I was pursuing my study of art, and had gone to Lucerne for the purpose of some special work.  but the knowledge of what France had done for civilization in art in every branch, in literature, painting and the drama, I became thrilled with her spirit of her nobility from the moment war was declared.  That heroism of her  first trials has con tinued, and a very few weeks after the war began I sought experience in a small hospital on the Riviera.  I then took a course in the French Red Cross and won my diploma, and went directly in the service of the French army, directed and supervised by the government.

I am subject to call from one hospital to another just as all government officials are, and I have felt blessed in the privileges which have enabled me to serve in those hospitals, where the brave men of rank and file have been brought mangled and dying, but every with the spirit of soldiers.

I have served in the government hospitals of several classes,those established near the battle fields for first aid, those a little farther on for the ‘petit blesses’ or ‘little wounded’ and then those where every wounded one must make a struggle; where the doctors can do sometimes but little, and to the nurses is confided the care and the consolation that can be given the brave ones separated from mothers, wives and sweethearts.

You have already read of the horrors of the wounded, how the present system of warfare literally tears out men’s hearts.  For days sometimes they lie before they are discovered, mangled, wounded and poisoned by disease before they are found and brought to the hospitals.  Here there comes the long days of suffering sometimes with little hope, only to wait for the call which brings release from the torture.

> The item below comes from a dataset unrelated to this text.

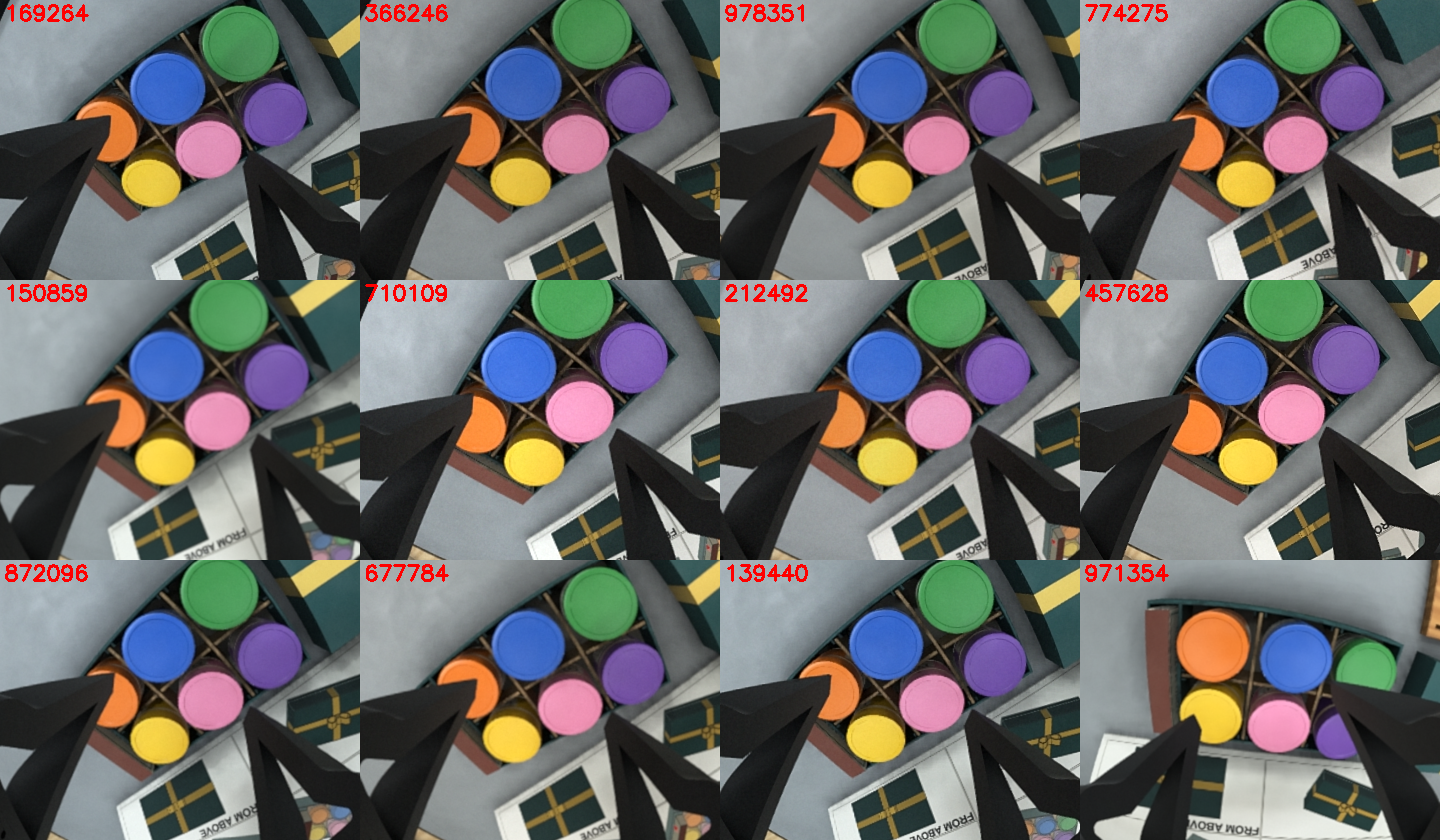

It is to serve these that the nurse finds her supreme compensation when to the faithful father she can be something of a solace, as he thinks of the wife and children he has left, when she takes from him a last message and sends it home, when she can make him easy after a long struggle, the passing moments of the young French boy who left his mother for the first time, to serve him country in this horrible war.  It is like a blessing to be called by all of them ‘ma seour’ ‘petite mere’ and I was sorry when they called me Mademoiselle.

Yes I have been in service in hospitals when they were bombarded and I have been in them when the bombs of the aeroplanes have been dropped upon them. Hospitals for a time seemed favourite targets.

The first- aid hospitals and those of the ‘little wounded’ call for easier work than the other ones, but when one gets into the work the spirit of heroism of then French makes every man or woman with a heart, who comes into contact with them feel that no sacrifice is too great to make in their aid.

Yes there is great need for relief supplies in the hospitals; do not let anyone give the impression to the contrary.  But there is not always discernment shown in the kind of supplies sent. In the French hospitals they are very exacting about the kind of hospital supplies they use.  They prefer for instance the materials out of which to make their pads and bandages rather than the bandages and certain hospital devices already made, which may be perfectly acceptable for use for instance in the American ambulances.  You can understand with the unceasing need for hospitals and more hospitals with little cessation in the numbers of the wounded, that the facilities for hospital work are needed continuously in great abundance.”

Miss Derr though in deep mourning for her aunt, consented to talk before a group of Atlanta women on the subject of French relief: this request made of her by Mrs C B Wilmer  a friend of her family, and Mrs Richard Johnston who was among the first southern women to inaugurate work for French relief.

While a student of art on going to France six years ago, Miss Derr might be mistaken for an artist’s model, for she is beautiful- not merely in the physical grace of a tall supple form, in the poise of her head but in the spirit of her inner beauty which shows through her shaded blue eyes, illuminates her countenance, and animates her earnest inspiring narration of the life in the French hospitals, to which she is giving her life at present.